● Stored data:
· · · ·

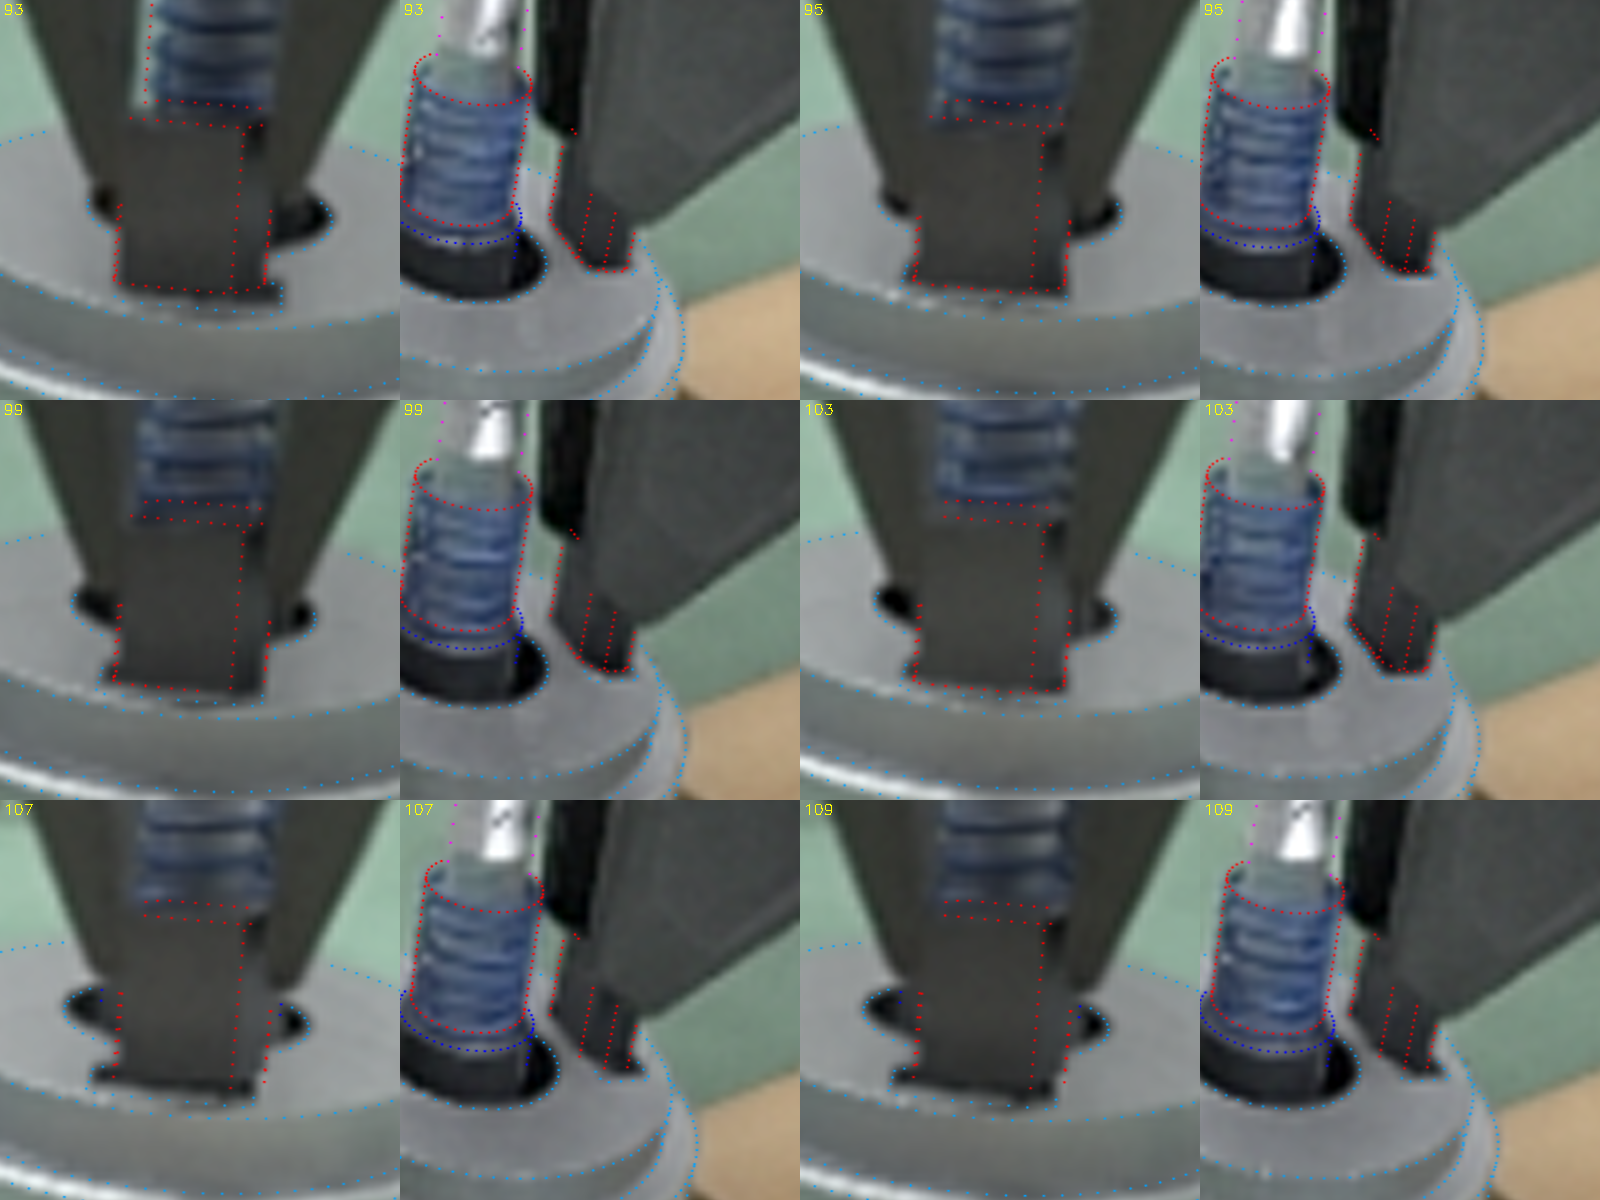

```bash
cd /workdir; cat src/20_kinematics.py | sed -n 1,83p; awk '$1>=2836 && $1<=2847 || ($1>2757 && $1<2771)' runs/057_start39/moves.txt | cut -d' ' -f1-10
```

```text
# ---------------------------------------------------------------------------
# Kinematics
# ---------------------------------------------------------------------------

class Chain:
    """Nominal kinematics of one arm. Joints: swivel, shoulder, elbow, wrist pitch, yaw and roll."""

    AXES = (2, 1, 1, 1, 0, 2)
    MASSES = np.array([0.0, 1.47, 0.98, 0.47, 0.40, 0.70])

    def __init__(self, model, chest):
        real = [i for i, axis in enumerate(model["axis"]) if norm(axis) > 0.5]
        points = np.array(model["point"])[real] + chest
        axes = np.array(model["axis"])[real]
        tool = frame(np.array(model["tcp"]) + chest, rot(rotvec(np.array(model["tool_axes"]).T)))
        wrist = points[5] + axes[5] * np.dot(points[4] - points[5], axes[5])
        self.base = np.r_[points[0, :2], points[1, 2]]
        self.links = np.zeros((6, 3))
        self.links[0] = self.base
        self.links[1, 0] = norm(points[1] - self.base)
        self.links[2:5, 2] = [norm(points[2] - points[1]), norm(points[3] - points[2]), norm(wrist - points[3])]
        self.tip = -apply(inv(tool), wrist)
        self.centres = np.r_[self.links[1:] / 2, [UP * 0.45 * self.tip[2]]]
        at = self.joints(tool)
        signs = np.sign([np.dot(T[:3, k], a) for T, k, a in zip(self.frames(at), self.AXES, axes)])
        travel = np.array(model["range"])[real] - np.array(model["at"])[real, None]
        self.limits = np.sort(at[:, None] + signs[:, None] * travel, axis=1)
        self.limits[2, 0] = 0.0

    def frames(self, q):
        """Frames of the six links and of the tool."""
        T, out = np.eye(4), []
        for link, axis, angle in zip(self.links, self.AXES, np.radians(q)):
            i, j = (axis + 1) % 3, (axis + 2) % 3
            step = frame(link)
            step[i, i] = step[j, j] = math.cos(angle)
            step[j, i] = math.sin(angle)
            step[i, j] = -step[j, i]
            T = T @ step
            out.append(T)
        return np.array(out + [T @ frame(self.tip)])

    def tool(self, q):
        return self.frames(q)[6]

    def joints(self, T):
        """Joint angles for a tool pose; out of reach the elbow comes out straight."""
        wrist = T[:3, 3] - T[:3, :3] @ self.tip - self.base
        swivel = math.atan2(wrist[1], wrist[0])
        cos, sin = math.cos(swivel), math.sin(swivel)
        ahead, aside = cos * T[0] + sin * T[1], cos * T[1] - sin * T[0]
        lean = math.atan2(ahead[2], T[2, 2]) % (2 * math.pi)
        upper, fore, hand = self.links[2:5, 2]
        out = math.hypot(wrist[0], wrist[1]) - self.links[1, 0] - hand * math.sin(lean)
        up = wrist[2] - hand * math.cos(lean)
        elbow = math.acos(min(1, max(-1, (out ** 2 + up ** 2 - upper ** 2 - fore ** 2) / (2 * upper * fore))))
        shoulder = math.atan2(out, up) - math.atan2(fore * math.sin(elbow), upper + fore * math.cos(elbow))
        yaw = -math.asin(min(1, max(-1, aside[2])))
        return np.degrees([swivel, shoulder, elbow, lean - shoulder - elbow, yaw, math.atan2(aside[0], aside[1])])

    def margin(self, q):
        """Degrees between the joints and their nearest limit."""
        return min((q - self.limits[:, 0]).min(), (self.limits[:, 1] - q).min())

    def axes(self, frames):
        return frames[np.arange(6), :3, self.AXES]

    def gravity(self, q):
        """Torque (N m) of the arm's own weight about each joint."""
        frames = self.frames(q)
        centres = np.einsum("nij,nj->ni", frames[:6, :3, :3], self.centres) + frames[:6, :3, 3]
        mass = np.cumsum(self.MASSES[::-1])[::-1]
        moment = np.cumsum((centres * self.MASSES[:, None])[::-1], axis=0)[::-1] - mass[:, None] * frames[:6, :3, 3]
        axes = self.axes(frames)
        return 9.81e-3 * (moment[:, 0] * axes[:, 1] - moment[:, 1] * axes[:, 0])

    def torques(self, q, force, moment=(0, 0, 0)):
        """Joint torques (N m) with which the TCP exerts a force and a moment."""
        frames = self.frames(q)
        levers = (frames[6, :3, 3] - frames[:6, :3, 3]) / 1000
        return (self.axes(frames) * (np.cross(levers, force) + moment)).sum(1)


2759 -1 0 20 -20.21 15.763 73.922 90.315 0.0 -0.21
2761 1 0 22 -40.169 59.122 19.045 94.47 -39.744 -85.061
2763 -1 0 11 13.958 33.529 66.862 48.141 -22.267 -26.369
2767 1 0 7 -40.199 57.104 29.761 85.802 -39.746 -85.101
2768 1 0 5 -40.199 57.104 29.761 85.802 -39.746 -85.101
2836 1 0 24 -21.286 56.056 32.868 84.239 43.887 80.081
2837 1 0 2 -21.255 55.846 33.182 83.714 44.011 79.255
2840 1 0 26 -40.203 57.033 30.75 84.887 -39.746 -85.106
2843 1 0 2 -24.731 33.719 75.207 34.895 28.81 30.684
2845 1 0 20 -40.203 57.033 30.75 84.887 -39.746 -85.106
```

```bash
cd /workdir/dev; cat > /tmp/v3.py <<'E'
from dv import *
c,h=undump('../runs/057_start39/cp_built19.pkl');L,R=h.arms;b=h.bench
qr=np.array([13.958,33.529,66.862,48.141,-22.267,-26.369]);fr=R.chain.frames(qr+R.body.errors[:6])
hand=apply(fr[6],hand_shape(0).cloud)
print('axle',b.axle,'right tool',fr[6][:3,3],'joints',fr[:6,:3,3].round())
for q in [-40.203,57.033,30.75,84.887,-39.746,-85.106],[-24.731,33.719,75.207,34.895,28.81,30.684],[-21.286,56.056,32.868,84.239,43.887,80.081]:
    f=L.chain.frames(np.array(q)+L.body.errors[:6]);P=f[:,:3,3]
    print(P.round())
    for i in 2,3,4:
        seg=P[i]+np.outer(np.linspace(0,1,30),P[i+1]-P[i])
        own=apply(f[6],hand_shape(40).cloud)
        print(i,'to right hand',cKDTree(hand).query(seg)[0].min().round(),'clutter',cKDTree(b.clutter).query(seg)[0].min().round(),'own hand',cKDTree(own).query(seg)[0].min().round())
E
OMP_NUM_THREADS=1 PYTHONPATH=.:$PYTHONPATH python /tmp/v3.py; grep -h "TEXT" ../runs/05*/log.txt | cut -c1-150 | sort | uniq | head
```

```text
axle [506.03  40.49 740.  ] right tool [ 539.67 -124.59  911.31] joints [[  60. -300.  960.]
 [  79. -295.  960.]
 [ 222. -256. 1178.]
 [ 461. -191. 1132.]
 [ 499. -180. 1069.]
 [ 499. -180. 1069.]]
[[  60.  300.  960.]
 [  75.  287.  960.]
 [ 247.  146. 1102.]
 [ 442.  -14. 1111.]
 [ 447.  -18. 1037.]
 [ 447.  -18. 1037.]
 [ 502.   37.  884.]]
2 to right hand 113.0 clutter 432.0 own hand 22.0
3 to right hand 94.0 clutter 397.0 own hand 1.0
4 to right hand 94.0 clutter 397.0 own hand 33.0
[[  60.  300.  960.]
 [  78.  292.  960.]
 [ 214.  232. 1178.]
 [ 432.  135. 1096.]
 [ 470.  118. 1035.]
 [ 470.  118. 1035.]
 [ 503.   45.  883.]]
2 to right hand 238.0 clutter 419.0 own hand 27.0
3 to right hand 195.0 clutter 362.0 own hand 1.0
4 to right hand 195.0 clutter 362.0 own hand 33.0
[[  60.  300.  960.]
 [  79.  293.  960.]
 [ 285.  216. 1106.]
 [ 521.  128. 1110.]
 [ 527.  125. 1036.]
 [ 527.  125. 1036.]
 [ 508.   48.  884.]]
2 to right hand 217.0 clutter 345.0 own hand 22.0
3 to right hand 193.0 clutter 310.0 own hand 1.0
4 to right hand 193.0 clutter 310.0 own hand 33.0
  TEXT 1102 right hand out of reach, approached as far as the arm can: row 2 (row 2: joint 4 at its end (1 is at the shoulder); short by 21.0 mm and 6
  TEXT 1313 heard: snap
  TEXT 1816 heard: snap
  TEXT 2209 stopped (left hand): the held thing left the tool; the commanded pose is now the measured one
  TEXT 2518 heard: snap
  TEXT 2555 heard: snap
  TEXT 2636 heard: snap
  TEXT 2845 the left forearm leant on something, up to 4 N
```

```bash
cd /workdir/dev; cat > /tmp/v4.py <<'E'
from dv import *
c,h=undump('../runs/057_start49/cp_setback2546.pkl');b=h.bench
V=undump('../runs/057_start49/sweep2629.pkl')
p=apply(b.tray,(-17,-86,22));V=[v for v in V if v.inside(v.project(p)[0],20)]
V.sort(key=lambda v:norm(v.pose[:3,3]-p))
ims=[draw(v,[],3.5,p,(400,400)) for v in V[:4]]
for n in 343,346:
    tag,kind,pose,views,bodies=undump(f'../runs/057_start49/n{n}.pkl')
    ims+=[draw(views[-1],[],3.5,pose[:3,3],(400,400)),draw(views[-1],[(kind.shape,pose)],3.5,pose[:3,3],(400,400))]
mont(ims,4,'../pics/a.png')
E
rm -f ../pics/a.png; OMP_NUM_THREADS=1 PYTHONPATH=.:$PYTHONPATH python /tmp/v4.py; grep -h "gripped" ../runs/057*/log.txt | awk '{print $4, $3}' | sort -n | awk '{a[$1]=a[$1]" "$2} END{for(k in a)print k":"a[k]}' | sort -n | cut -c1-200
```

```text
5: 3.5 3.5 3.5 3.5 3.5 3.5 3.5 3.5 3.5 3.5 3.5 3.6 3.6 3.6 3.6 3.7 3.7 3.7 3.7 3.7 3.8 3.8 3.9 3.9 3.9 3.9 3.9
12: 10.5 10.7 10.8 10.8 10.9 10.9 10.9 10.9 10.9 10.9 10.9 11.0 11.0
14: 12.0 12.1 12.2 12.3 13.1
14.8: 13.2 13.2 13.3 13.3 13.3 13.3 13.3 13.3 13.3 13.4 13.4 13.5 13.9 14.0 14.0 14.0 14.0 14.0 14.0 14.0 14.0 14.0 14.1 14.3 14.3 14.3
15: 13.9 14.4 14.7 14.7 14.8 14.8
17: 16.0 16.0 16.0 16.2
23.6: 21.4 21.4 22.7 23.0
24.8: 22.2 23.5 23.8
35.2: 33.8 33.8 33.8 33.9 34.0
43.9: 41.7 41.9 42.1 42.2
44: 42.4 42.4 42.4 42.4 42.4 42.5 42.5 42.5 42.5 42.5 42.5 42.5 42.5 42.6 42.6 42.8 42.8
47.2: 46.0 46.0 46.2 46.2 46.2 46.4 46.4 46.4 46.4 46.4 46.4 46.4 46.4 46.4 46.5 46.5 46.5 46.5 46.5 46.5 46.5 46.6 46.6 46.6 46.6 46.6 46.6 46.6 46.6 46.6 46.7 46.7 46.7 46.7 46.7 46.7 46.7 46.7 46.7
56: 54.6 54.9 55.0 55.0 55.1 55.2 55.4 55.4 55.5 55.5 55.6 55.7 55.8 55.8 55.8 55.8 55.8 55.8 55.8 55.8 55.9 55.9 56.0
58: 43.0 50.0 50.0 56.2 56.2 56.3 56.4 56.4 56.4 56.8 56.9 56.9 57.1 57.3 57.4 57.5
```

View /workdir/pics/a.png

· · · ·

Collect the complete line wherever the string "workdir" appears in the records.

cd /workdir; cat src/20_kinematics.py | sed -n 1,83p; awk '$1>=2836 && $1<=2847 || ($1>2757 && $1<2771)' runs/057_start39/moves.txt | cut -d' ' -f1-10
cd /workdir/dev; cat > /tmp/v3.py <<'E'
cd /workdir/dev; cat > /tmp/v4.py <<'E'
View /workdir/pics/a.png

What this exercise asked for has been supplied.